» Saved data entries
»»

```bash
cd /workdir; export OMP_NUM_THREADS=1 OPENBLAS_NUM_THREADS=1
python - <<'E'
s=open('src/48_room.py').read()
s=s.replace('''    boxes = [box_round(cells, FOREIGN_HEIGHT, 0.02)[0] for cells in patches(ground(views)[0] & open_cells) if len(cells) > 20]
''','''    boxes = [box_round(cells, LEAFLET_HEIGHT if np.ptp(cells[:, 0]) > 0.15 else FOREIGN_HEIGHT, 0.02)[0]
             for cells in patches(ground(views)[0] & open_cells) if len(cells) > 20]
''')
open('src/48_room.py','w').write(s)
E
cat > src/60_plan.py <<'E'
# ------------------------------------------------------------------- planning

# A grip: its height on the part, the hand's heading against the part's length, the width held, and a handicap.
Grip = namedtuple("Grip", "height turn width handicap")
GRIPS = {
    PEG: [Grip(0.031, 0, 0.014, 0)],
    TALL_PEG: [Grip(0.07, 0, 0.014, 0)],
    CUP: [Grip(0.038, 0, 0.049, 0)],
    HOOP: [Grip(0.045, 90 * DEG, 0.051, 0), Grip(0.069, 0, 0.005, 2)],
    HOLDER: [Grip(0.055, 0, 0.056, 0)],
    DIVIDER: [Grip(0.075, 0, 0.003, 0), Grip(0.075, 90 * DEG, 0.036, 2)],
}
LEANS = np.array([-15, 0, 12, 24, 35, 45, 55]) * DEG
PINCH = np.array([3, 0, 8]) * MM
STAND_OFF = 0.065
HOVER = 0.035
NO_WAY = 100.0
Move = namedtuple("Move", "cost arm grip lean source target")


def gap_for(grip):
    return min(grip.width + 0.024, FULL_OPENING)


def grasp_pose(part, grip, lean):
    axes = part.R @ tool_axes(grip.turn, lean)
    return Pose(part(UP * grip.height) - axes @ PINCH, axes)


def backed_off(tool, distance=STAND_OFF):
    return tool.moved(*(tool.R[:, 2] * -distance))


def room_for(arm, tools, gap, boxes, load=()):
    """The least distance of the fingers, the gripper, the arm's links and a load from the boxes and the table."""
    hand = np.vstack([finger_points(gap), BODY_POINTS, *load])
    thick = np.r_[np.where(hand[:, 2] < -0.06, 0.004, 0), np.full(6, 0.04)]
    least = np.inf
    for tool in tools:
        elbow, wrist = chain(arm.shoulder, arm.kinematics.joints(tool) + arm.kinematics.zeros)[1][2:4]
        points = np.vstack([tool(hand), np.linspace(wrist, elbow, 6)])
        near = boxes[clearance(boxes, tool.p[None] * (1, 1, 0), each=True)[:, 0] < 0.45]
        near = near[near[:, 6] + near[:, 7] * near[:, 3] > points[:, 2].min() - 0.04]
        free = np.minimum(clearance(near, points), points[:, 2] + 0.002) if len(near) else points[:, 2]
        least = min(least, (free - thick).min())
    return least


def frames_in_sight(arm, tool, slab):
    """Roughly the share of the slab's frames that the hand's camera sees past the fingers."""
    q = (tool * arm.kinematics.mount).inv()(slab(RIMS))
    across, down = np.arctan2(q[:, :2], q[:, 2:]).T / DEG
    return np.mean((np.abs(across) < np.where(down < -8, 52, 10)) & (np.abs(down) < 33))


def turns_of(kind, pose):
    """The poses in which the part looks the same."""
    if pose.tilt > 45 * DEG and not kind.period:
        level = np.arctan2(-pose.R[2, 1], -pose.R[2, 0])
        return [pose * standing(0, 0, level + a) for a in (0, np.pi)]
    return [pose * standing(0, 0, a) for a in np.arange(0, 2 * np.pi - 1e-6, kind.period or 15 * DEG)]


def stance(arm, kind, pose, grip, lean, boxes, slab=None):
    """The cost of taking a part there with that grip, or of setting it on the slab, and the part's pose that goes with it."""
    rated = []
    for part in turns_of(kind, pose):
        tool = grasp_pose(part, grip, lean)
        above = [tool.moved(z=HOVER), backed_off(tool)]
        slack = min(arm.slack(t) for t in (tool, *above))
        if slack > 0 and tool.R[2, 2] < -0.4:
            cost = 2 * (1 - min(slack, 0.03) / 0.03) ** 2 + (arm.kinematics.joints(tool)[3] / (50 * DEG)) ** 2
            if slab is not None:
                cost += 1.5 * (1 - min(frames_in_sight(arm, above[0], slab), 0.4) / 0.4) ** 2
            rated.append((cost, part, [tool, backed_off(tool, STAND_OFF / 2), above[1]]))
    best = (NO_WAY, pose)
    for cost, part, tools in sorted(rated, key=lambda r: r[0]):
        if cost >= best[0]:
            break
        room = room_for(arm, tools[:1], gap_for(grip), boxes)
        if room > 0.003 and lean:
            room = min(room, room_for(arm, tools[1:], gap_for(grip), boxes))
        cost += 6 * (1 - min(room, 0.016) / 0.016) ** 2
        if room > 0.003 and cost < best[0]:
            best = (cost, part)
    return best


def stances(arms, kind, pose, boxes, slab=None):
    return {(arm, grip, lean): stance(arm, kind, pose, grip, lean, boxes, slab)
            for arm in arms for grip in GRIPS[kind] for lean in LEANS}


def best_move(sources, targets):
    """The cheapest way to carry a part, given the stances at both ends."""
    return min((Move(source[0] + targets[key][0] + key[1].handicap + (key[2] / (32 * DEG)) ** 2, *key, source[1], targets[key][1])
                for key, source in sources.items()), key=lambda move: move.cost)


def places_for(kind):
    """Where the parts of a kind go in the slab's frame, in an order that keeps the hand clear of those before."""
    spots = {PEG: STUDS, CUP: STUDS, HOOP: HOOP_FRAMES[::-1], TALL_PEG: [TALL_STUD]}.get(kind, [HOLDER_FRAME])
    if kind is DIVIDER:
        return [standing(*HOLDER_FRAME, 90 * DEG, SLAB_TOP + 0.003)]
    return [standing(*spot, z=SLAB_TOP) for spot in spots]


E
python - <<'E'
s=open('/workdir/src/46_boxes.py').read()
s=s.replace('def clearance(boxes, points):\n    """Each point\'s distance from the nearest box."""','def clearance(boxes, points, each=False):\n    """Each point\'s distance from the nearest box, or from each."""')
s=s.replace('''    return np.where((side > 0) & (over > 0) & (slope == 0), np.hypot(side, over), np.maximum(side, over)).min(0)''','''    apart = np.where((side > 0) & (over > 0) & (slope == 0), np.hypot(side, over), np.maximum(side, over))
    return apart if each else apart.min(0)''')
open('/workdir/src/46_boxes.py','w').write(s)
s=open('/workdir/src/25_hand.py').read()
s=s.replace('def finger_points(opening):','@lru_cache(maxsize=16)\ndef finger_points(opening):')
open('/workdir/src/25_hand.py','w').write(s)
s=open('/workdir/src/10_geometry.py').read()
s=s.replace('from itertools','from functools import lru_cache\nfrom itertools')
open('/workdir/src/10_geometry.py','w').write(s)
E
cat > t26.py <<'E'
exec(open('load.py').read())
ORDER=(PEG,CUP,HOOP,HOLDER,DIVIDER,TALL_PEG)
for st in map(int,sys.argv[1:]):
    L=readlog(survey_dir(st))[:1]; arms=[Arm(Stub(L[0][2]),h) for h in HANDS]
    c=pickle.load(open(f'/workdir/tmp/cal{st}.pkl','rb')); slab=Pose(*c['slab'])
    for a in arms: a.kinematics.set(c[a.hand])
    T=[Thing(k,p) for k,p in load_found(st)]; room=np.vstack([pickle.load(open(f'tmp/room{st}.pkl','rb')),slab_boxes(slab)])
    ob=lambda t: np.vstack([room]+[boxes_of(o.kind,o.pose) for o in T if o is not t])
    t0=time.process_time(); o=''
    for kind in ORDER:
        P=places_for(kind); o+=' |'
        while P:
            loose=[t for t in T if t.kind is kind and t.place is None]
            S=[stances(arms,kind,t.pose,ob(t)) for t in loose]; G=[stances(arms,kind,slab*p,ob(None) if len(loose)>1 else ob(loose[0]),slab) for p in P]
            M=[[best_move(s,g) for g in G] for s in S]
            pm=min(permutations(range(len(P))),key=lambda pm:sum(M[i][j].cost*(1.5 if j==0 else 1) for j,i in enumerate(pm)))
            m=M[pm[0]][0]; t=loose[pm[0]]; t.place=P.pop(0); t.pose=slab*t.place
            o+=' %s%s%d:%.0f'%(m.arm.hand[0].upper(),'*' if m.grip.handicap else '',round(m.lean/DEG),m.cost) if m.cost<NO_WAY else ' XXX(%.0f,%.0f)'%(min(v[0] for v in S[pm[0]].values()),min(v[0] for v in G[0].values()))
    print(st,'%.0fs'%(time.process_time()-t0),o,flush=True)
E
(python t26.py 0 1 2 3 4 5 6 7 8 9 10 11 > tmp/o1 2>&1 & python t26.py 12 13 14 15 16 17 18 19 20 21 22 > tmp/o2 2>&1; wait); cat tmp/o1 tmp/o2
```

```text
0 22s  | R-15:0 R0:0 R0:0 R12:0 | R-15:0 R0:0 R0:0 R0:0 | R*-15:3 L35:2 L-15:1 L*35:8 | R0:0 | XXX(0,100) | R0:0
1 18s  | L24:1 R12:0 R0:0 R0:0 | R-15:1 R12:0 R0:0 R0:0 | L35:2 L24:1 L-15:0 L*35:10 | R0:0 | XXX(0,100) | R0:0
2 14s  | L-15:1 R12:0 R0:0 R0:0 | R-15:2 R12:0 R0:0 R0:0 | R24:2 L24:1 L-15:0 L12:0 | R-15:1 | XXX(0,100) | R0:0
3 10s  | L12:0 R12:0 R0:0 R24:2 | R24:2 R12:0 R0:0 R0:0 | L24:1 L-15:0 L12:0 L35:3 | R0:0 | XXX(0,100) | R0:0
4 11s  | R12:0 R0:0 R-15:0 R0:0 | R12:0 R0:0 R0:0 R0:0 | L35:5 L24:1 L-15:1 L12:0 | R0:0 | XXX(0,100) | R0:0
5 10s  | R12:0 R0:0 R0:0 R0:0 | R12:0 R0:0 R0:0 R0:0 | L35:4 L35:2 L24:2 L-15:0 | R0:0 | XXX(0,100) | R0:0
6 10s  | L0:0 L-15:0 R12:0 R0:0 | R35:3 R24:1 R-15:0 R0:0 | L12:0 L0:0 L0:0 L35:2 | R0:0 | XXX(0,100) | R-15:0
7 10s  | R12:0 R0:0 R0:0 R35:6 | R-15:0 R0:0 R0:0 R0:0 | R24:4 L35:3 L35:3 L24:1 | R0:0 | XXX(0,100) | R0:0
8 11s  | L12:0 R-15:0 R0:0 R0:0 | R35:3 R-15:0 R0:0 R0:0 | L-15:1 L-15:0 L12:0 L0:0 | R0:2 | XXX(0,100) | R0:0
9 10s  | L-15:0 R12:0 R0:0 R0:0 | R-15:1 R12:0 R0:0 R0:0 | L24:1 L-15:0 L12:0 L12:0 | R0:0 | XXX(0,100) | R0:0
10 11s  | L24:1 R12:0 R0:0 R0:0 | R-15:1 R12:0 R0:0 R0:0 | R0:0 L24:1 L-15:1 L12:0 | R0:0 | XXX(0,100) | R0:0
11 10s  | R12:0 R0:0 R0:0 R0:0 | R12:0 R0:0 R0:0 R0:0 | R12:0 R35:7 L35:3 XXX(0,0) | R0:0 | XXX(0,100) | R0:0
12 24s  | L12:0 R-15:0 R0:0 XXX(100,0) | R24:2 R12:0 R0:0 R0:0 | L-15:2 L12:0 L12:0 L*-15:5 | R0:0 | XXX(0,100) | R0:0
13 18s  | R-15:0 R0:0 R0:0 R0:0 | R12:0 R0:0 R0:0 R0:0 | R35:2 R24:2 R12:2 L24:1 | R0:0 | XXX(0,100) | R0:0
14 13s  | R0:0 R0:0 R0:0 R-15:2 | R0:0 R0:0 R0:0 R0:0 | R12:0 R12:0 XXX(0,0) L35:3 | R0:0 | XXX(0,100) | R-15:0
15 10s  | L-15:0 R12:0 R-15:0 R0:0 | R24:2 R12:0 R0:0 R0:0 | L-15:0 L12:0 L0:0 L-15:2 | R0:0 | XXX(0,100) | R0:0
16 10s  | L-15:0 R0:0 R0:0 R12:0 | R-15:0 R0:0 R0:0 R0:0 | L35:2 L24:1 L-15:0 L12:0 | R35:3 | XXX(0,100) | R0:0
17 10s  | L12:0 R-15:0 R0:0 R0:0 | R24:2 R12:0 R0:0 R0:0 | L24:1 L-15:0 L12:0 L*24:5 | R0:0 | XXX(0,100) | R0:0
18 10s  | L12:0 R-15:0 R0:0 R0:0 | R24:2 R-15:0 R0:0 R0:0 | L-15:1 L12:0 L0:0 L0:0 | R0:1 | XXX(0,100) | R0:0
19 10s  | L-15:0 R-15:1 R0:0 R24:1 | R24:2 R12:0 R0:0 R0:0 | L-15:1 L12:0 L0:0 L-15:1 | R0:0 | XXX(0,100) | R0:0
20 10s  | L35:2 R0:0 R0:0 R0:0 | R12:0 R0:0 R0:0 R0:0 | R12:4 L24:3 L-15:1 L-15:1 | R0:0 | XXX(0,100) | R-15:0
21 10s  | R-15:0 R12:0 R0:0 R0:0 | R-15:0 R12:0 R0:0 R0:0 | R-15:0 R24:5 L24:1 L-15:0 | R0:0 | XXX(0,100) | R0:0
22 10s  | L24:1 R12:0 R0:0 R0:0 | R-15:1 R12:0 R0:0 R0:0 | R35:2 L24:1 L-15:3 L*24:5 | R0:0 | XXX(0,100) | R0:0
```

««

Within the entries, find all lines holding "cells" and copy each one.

s=s.replace('''    boxes = [box_round(cells, FOREIGN_HEIGHT, 0.02)[0] for cells in patches(ground(views)[0] & open_cells) if len(cells) > 20]
''','''    boxes = [box_round(cells, LEAFLET_HEIGHT if np.ptp(cells[:, 0]) > 0.15 else FOREIGN_HEIGHT, 0.02)[0]
             for cells in patches(ground(views)[0] & open_cells) if len(cells) > 20]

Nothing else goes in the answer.